Преднамеренности в его отъезде из Москвы не было. Если в феврале 1929 года Рыков, Бухарин, Томский — так называемая правая оппозиция — упорно не признавали ошибочности своих взглядов и, не желая разделять ответственность за политику Сталина, требовали отставки, то уже 25 ноября, в связи с тем, что взгляды «правой» оппозиции были объявлены несовместимыми с пребыванием в партии, они вынуждены были в заявлении в Политбюро и в Президиум ЦКК признать свою неправоту. Раскол партии противоречил ленинским заветам и мог, с их точки зрения, только ослабить диктатуру пролетариата.
Предыдущая оппозиция — «объединенная», троцкистская — на отречение от своих взглядов пошла не сразу, а отстаивала их и на XV съезде партии в 1927 году. Для «правых» этот процесс был более скорым. Но правомерно ли теперь, в пору раздумий о прошлом, судить, кто же выглядит привлекательней в истории. В конечном итоге сдались и те и другие. Имелось «волшебное слово», которое действовало отрезвляюще: угроза исключения из партии. Как только верхушка «объединенной» оппозиции почувствовала, что в воздухе пахнет грозой и что им предстоит решить, быть или не быть в партии, все (121 человек) исключенные из партии на XV съезде ВКП(б), в том числе и Троцкий, тотчас же, без промедления, объявили о роспуске своей фракции, о полном подчинении решениям съезда. Да, коллективное заявление «объединенной» оппозиции было не столь унизительным, как заявление «правых», без отречения от собственных взглядов, а лишь с обещанием вести борьбу за них в рамках устава, но я бы сказала, что это объясняется, если можно так выразиться, не качеством лиц, поставивших свои подписи под заявлением, а качеством времени. Колесо истории ускоренным темпом работало на Сталина.

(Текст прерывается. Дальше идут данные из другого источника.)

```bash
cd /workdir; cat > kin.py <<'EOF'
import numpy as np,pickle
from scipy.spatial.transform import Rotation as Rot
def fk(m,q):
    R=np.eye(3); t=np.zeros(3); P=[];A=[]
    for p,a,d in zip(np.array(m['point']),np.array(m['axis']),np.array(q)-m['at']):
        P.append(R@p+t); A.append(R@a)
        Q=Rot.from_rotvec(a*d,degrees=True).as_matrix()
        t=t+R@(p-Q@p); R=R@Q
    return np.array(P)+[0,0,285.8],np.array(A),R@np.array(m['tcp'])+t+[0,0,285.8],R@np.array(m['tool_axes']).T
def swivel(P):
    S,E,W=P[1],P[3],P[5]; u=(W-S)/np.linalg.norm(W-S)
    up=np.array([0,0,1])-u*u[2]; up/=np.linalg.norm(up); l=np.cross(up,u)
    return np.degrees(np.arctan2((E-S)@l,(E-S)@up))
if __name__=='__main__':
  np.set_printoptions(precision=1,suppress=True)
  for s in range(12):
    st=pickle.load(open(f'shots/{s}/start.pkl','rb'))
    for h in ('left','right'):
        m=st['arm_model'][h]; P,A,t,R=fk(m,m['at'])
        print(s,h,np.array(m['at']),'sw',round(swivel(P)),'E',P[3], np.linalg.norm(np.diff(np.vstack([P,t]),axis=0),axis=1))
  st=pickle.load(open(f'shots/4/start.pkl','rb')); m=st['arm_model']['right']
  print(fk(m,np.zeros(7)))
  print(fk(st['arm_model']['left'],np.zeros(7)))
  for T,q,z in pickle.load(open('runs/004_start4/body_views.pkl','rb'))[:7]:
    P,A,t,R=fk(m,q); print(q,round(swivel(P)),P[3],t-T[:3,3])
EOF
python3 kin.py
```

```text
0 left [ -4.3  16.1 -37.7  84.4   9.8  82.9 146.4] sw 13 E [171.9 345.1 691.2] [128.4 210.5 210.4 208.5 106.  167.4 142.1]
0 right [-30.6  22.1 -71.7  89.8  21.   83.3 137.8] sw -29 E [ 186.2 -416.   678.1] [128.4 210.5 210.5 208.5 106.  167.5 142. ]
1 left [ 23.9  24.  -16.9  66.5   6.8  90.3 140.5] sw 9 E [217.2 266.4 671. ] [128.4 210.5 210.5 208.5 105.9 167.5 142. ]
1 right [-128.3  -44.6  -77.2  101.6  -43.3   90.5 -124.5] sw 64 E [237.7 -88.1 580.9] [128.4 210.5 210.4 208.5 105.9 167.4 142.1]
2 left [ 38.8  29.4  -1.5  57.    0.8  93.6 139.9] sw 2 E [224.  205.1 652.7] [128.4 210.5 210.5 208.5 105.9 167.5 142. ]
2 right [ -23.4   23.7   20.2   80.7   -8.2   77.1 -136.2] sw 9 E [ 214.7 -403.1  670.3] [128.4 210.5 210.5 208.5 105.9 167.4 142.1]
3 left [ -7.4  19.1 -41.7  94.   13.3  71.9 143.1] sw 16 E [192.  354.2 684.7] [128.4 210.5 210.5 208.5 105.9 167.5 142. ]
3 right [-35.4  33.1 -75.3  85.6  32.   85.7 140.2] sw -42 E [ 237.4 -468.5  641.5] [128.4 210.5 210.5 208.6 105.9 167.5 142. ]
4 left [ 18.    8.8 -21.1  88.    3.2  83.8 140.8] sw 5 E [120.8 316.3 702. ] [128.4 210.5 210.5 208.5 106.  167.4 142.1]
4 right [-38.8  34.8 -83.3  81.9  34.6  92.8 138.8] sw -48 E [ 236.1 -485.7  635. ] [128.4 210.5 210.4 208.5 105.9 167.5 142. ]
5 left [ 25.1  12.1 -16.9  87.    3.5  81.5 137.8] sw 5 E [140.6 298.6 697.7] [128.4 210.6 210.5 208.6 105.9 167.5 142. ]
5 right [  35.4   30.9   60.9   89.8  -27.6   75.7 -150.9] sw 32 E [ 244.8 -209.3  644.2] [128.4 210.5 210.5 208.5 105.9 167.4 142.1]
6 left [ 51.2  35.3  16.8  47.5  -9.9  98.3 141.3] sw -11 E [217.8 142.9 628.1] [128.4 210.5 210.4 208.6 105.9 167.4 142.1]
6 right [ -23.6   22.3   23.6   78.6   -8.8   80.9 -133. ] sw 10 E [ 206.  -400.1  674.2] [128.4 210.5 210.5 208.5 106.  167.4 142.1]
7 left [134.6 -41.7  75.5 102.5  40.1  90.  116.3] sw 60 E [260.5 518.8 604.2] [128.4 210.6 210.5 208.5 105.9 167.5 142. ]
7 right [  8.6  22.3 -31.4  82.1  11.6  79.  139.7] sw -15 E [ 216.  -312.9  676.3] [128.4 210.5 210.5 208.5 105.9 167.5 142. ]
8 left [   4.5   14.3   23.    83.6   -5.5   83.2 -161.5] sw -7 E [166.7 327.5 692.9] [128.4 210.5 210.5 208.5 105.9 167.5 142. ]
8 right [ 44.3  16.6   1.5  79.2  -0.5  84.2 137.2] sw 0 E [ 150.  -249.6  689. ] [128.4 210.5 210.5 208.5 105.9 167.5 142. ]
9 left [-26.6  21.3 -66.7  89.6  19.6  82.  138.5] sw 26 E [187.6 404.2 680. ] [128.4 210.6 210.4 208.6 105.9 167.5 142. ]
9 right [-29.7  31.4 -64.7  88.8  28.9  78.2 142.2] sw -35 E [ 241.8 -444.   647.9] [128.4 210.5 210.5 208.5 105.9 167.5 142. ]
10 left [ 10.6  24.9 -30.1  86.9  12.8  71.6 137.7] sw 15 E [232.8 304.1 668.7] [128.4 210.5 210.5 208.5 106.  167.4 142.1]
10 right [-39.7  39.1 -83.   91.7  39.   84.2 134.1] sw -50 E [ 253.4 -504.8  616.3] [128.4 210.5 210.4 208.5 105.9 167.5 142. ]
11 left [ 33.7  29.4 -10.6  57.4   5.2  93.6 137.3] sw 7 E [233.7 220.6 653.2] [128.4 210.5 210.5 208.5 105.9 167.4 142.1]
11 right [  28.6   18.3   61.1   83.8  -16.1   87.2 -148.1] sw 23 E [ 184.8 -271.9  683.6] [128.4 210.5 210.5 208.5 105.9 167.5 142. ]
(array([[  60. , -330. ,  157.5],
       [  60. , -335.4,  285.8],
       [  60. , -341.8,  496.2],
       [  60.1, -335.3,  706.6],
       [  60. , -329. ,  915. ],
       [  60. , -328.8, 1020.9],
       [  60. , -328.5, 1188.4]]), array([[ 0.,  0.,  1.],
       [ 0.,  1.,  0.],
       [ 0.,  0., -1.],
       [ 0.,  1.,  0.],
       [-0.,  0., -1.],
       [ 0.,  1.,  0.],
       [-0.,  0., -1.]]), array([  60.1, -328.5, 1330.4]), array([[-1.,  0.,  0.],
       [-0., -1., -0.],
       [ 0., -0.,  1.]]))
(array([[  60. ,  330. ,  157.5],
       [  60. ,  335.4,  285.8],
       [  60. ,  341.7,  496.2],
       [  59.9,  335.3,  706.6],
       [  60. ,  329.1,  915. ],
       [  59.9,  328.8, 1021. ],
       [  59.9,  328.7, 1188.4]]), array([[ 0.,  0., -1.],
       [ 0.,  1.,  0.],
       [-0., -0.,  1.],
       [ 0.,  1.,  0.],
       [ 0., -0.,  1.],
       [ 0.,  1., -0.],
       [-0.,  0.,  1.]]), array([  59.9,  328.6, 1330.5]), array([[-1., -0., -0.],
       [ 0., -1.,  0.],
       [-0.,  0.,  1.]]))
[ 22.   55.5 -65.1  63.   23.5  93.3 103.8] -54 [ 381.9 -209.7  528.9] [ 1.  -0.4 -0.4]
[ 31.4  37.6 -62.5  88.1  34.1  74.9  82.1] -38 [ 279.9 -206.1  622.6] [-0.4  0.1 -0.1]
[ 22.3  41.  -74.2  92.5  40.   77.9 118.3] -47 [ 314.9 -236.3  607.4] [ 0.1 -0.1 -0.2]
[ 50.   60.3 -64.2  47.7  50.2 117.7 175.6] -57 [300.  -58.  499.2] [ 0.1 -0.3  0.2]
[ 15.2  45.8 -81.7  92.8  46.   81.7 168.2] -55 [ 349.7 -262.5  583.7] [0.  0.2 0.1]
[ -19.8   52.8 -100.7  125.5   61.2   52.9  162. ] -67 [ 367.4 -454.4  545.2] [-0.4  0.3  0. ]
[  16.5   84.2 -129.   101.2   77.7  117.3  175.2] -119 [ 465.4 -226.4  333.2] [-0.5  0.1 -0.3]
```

После того как коллективное заявление не привело к желаемым результатам, в самое ближайшее время члены «объединенной» оппозиции подали заявления уже в индивидуальном порядке с осуждением своих взглядов и своего поведения и были восстановлены в партии. Это дало право Орджоникидзе, председателю ЦКК, заявить на XVI съезде ВКП(б), что троцкистская оппозиция более не существует. Кроме высланного Троцкого и двух-трех упорствующих, в ней никого не осталось. И те и другие — и «троцкисты», и «правые» — стремились в партию не к Сталину, а вопреки ему, любой ценой, терпя унижения, ущемляя свое достоинство, лишь бы не порвать с ВКП(б). Между тем партия теряла свое прежнее лицо. Она становилась партией Сталина. Продолжая оставаться в его партии, бывшие оппозиционеры, люди творческой мысли, во имя сохранения единства партии подчинились его диктату. В этом, как мне кажется, кроется одна из существенных причин, объясняющих дальнейшую трагическую судьбу старых большевиков.
Но вернусь в лето 1930 года.
Я оказалась в Крыму одновременно с Николаем Ивановичем случайно: приехала с больным отцом и жила с ним в Мухалатке, доме отдыха для членов Политбюро и других руководителей. Н. И. умышленно избрал другое место и жил уединенно на даче в Гурзуфе. Вскоре после приезда в Мухалатку мы навестили его. Н. И. производил удручающее впечатление: исхудавший, грустный. Не могло быть и речи, чтобы в таком состоянии присутствовать на съезде. Через несколько дней мы вновь его увидели, он был несколько крепче физически, но в таком же, если не в более подавленном, состоянии. Оба раза мы заставали его в постели.